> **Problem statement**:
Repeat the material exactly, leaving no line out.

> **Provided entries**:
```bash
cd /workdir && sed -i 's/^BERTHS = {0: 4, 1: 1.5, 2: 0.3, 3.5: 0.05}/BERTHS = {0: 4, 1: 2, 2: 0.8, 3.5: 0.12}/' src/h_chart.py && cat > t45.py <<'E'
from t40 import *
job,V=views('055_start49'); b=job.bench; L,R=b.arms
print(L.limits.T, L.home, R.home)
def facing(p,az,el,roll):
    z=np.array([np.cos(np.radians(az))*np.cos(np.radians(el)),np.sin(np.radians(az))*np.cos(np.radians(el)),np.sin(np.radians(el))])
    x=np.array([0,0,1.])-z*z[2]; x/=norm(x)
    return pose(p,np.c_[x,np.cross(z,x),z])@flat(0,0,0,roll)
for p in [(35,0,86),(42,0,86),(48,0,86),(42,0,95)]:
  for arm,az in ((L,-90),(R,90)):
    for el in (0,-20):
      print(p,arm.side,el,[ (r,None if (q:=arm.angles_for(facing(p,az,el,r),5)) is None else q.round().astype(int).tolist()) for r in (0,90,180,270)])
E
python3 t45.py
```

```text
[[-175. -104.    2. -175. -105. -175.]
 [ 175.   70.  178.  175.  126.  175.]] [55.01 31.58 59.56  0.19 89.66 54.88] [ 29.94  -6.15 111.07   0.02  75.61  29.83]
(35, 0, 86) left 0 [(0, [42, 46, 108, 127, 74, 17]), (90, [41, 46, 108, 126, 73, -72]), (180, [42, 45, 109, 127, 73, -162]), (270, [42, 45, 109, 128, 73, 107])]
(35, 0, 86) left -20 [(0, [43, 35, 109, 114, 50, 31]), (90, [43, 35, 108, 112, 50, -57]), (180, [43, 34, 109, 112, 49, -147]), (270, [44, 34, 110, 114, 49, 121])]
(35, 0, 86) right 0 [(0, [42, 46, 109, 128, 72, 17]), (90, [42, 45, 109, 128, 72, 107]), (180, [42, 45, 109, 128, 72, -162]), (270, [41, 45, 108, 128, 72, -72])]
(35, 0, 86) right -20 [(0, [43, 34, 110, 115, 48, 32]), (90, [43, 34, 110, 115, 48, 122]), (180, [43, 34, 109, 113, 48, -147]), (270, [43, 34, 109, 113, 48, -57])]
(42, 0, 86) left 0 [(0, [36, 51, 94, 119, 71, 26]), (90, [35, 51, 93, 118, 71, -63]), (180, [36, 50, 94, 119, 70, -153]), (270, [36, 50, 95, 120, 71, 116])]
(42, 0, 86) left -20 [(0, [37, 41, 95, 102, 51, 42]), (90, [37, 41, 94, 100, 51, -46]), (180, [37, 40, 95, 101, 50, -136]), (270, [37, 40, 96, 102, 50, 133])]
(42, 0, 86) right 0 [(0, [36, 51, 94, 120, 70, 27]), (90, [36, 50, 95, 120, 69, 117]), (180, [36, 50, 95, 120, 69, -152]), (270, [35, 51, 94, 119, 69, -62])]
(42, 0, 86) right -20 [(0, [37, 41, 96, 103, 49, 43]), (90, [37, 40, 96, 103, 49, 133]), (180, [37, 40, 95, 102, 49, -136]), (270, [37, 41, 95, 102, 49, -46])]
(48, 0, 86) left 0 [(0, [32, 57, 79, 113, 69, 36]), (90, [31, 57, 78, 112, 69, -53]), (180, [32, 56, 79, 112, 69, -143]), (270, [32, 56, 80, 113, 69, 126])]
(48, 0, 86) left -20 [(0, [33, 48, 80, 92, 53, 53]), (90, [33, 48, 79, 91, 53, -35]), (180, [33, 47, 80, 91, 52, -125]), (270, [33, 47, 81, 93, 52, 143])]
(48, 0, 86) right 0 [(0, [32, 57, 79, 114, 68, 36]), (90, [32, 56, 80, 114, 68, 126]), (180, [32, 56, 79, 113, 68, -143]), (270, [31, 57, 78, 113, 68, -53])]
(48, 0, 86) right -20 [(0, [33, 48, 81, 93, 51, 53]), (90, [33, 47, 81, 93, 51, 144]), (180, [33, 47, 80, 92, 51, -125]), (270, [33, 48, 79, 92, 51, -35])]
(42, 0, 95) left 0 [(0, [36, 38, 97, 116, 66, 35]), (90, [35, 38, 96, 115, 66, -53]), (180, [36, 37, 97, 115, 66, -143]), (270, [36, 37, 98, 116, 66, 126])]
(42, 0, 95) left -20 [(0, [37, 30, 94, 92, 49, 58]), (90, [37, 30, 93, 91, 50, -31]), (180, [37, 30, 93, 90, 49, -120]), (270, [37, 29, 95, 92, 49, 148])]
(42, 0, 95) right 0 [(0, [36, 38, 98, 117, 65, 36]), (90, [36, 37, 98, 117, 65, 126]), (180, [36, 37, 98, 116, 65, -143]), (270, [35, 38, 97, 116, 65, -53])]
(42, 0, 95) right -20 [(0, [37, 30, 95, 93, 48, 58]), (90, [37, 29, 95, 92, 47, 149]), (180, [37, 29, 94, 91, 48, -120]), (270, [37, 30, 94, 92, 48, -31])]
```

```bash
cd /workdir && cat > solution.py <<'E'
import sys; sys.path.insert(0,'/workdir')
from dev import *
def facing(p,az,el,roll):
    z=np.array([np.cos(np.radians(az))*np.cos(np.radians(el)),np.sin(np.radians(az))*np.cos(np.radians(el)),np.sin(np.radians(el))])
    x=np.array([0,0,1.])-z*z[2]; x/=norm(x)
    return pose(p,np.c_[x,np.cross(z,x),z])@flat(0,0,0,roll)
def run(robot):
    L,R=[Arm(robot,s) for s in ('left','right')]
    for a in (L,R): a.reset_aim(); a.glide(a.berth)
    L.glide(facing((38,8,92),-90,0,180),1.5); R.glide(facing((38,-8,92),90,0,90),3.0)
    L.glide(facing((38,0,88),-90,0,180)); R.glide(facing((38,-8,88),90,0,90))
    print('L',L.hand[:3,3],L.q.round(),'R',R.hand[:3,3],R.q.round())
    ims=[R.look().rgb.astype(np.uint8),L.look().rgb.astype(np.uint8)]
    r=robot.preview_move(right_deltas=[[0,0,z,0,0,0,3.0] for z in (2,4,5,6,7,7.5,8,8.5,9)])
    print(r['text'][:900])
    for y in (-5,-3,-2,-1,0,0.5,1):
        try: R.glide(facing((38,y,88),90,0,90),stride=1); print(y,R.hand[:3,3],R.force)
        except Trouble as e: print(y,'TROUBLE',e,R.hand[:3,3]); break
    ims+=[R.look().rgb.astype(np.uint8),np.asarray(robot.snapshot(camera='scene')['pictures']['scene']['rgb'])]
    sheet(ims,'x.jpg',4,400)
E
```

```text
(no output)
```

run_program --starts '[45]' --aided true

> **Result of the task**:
```bash
cd /workdir && sed -i 's/^BERTHS = {0: 4, 1: 1.5, 2: 0.3, 3.5: 0.05}/BERTHS = {0: 4, 1: 2, 2: 0.8, 3.5: 0.12}/' src/h_chart.py && cat > t45.py <<'E'
from t40 import *
job,V=views('055_start49'); b=job.bench; L,R=b.arms
print(L.limits.T, L.home, R.home)
def facing(p,az,el,roll):
    z=np.array([np.cos(np.radians(az))*np.cos(np.radians(el)),np.sin(np.radians(az))*np.cos(np.radians(el)),np.sin(np.radians(el))])
    x=np.array([0,0,1.])-z*z[2]; x/=norm(x)
    return pose(p,np.c_[x,np.cross(z,x),z])@flat(0,0,0,roll)
for p in [(35,0,86),(42,0,86),(48,0,86),(42,0,95)]:
  for arm,az in ((L,-90),(R,90)):
    for el in (0,-20):
      print(p,arm.side,el,[ (r,None if (q:=arm.angles_for(facing(p,az,el,r),5)) is None else q.round().astype(int).tolist()) for r in (0,90,180,270)])
E
python3 t45.py
```

```text
[[-175. -104.    2. -175. -105. -175.]
 [ 175.   70.  178.  175.  126.  175.]] [55.01 31.58 59.56  0.19 89.66 54.88] [ 29.94  -6.15 111.07   0.02  75.61  29.83]
(35, 0, 86) left 0 [(0, [42, 46, 108, 127, 74, 17]), (90, [41, 46, 108, 126, 73, -72]), (180, [42, 45, 109, 127, 73, -162]), (270, [42, 45, 109, 128, 73, 107])]
(35, 0, 86) left -20 [(0, [43, 35, 109, 114, 50, 31]), (90, [43, 35, 108, 112, 50, -57]), (180, [43, 34, 109, 112, 49, -147]), (270, [44, 34, 110, 114, 49, 121])]
(35, 0, 86) right 0 [(0, [42, 46, 109, 128, 72, 17]), (90, [42, 45, 109, 128, 72, 107]), (180, [42, 45, 109, 128, 72, -162]), (270, [41, 45, 108, 128, 72, -72])]
(35, 0, 86) right -20 [(0, [43, 34, 110, 115, 48, 32]), (90, [43, 34, 110, 115, 48, 122]), (180, [43, 34, 109, 113, 48, -147]), (270, [43, 34, 109, 113, 48, -57])]
(42, 0, 86) left 0 [(0, [36, 51, 94, 119, 71, 26]), (90, [35, 51, 93, 118, 71, -63]), (180, [36, 50, 94, 119, 70, -153]), (270, [36, 50, 95, 120, 71, 116])]
(42, 0, 86) left -20 [(0, [37, 41, 95, 102, 51, 42]), (90, [37, 41, 94, 100, 51, -46]), (180, [37, 40, 95, 101, 50, -136]), (270, [37, 40, 96, 102, 50, 133])]
(42, 0, 86) right 0 [(0, [36, 51, 94, 120, 70, 27]), (90, [36, 50, 95, 120, 69, 117]), (180, [36, 50, 95, 120, 69, -152]), (270, [35, 51, 94, 119, 69, -62])]
(42, 0, 86) right -20 [(0, [37, 41, 96, 103, 49, 43]), (90, [37, 40, 96, 103, 49, 133]), (180, [37, 40, 95, 102, 49, -136]), (270, [37, 41, 95, 102, 49, -46])]
(48, 0, 86) left 0 [(0, [32, 57, 79, 113, 69, 36]), (90, [31, 57, 78, 112, 69, -53]), (180, [32, 56, 79, 112, 69, -143]), (270, [32, 56, 80, 113, 69, 126])]
(48, 0, 86) left -20 [(0, [33, 48, 80, 92, 53, 53]), (90, [33, 48, 79, 91, 53, -35]), (180, [33, 47, 80, 91, 52, -125]), (270, [33, 47, 81, 93, 52, 143])]
(48, 0, 86) right 0 [(0, [32, 57, 79, 114, 68, 36]), (90, [32, 56, 80, 114, 68, 126]), (180, [32, 56, 79, 113, 68, -143]), (270, [31, 57, 78, 113, 68, -53])]
(48, 0, 86) right -20 [(0, [33, 48, 81, 93, 51, 53]), (90, [33, 47, 81, 93, 51, 144]), (180, [33, 47, 80, 92, 51, -125]), (270, [33, 48, 79, 92, 51, -35])]
(42, 0, 95) left 0 [(0, [36, 38, 97, 116, 66, 35]), (90, [35, 38, 96, 115, 66, -53]), (180, [36, 37, 97, 115, 66, -143]), (270, [36, 37, 98, 116, 66, 126])]
(42, 0, 95) left -20 [(0, [37, 30, 94, 92, 49, 58]), (90, [37, 30, 93, 91, 50, -31]), (180, [37, 30, 93, 90, 49, -120]), (270, [37, 29, 95, 92, 49, 148])]
(42, 0, 95) right 0 [(0, [36, 38, 98, 117, 65, 36]), (90, [36, 37, 98, 117, 65, 126]), (180, [36, 37, 98, 116, 65, -143]), (270, [35, 38, 97, 116, 65, -53])]
(42, 0, 95) right -20 [(0, [37, 30, 95, 93, 48, 58]), (90, [37, 29, 95, 92, 47, 149]), (180, [37, 29, 94, 91, 48, -120]), (270, [37, 30, 94, 92, 48, -31])]
```

```bash
cd /workdir && cat > solution.py <<'E'
import sys; sys.path.insert(0,'/workdir')
from dev import *
def facing(p,az,el,roll):
    z=np.array([np.cos(np.radians(az))*np.cos(np.radians(el)),np.sin(np.radians(az))*np.cos(np.radians(el)),np.sin(np.radians(el))])
    x=np.array([0,0,1.])-z*z[2]; x/=norm(x)
    return pose(p,np.c_[x,np.cross(z,x),z])@flat(0,0,0,roll)
def run(robot):
    L,R=[Arm(robot,s) for s in ('left','right')]
    for a in (L,R): a.reset_aim(); a.glide(a.berth)
    L.glide(facing((38,8,92),-90,0,180),1.5); R.glide(facing((38,-8,92),90,0,90),3.0)
    L.glide(facing((38,0,88),-90,0,180)); R.glide(facing((38,-8,88),90,0,90))
    print('L',L.hand[:3,3],L.q.round(),'R',R.hand[:3,3],R.q.round())
    ims=[R.look().rgb.astype(np.uint8),L.look().rgb.astype(np.uint8)]
    r=robot.preview_move(right_deltas=[[0,0,z,0,0,0,3.0] for z in (2,4,5,6,7,7.5,8,8.5,9)])
    print(r['text'][:900])
    for y in (-5,-3,-2,-1,0,0.5,1):
        try: R.glide(facing((38,y,88),90,0,90),stride=1); print(y,R.hand[:3,3],R.force)
        except Trouble as e: print(y,'TROUBLE',e,R.hand[:3,3]); break
    ims+=[R.look().rgb.astype(np.uint8),np.asarray(robot.snapshot(camera='scene')['pictures']['scene']['rgb'])]
    sheet(ims,'x.jpg',4,400)
E
```

```text
(no output)
```

run_program --starts '[45]' --aided true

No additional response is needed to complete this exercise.